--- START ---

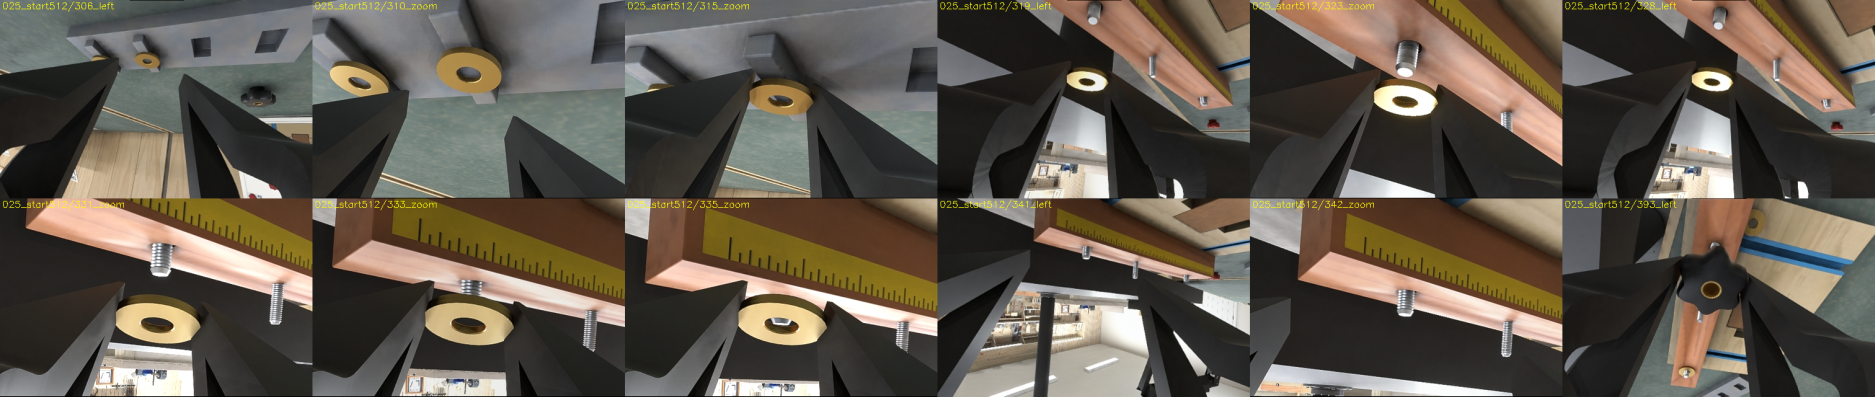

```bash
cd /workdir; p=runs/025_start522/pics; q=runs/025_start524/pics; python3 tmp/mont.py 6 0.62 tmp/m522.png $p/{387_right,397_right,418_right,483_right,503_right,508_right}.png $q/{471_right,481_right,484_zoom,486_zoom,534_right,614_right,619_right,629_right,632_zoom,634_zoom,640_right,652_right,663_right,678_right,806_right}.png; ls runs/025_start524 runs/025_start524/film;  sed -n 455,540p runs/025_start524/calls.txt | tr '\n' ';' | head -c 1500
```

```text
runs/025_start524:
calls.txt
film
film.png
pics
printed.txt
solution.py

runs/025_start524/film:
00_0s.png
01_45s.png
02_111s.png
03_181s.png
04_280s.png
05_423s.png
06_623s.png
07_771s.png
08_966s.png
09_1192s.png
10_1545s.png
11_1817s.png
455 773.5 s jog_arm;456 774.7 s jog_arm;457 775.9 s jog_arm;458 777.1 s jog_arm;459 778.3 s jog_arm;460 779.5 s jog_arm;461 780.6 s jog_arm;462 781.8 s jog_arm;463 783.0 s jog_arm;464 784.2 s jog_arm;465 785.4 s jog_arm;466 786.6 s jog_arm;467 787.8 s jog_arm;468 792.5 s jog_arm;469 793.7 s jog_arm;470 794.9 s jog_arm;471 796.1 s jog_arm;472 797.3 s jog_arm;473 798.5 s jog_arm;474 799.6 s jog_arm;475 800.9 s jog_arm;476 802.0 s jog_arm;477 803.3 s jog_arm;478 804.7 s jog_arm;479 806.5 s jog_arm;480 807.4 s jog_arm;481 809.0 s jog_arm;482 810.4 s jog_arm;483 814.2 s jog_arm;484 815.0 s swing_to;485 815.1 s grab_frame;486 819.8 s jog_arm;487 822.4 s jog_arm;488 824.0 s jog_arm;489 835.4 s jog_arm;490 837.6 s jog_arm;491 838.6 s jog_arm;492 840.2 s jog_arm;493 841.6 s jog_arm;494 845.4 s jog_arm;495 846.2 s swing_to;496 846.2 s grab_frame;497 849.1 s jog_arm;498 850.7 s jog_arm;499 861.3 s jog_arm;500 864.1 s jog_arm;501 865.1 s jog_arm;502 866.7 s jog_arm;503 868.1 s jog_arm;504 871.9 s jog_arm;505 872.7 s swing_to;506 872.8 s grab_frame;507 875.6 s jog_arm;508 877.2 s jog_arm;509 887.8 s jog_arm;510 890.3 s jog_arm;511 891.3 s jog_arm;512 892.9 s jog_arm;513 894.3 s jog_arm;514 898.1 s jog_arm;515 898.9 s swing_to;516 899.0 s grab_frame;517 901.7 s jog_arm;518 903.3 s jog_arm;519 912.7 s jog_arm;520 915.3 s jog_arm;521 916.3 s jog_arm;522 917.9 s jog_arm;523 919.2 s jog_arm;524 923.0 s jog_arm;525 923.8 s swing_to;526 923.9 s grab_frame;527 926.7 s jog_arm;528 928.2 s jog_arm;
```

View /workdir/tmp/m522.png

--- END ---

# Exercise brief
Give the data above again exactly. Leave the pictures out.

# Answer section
```bash
cd /workdir; p=runs/025_start522/pics; q=runs/025_start524/pics; python3 tmp/mont.py 6 0.62 tmp/m522.png $p/{387_right,397_right,418_right,483_right,503_right,508_right}.png $q/{471_right,481_right,484_zoom,486_zoom,534_right,614_right,619_right,629_right,632_zoom,634_zoom,640_right,652_right,663_right,678_right,806_right}.png; ls runs/025_start524 runs/025_start524/film;  sed -n 455,540p runs/025_start524/calls.txt | tr '\n' ';' | head -c 1500
```

```text
runs/025_start524:
calls.txt
film
film.png
pics
printed.txt
solution.py

runs/025_start524/film:
00_0s.png
01_45s.png
02_111s.png
03_181s.png
04_280s.png
05_423s.png
06_623s.png
07_771s.png
08_966s.png
09_1192s.png
10_1545s.png
11_1817s.png
455 773.5 s jog_arm;456 774.7 s jog_arm;457 775.9 s jog_arm;458 777.1 s jog_arm;459 778.3 s jog_arm;460 779.5 s jog_arm;461 780.6 s jog_arm;462 781.8 s jog_arm;463 783.0 s jog_arm;464 784.2 s jog_arm;465 785.4 s jog_arm;466 786.6 s jog_arm;467 787.8 s jog_arm;468 792.5 s jog_arm;469 793.7 s jog_arm;470 794.9 s jog_arm;471 796.1 s jog_arm;472 797.3 s jog_arm;473 798.5 s jog_arm;474 799.6 s jog_arm;475 800.9 s jog_arm;476 802.0 s jog_arm;477 803.3 s jog_arm;478 804.7 s jog_arm;479 806.5 s jog_arm;480 807.4 s jog_arm;481 809.0 s jog_arm;482 810.4 s jog_arm;483 814.2 s jog_arm;484 815.0 s swing_to;485 815.1 s grab_frame;486 819.8 s jog_arm;487 822.4 s jog_arm;488 824.0 s jog_arm;489 835.4 s jog_arm;490 837.6 s jog_arm;491 838.6 s jog_arm;492 840.2 s jog_arm;493 841.6 s jog_arm;494 845.4 s jog_arm;495 846.2 s swing_to;496 846.2 s grab_frame;497 849.1 s jog_arm;498 850.7 s jog_arm;499 861.3 s jog_arm;500 864.1 s jog_arm;501 865.1 s jog_arm;502 866.7 s jog_arm;503 868.1 s jog_arm;504 871.9 s jog_arm;505 872.7 s swing_to;506 872.8 s grab_frame;507 875.6 s jog_arm;508 877.2 s jog_arm;509 887.8 s jog_arm;510 890.3 s jog_arm;511 891.3 s jog_arm;512 892.9 s jog_arm;513 894.3 s jog_arm;514 898.1 s jog_arm;515 898.9 s swing_to;516 899.0 s grab_frame;517 901.7 s jog_arm;518 903.3 s jog_arm;519 912.7 s jog_arm;520 915.3 s jog_arm;521 916.3 s jog_arm;522 917.9 s jog_arm;523 919.2 s jog_arm;524 923.0 s jog_arm;525 923.8 s swing_to;526 923.9 s grab_frame;527 926.7 s jog_arm;528 928.2 s jog_arm;
```

View /workdir/tmp/m522.png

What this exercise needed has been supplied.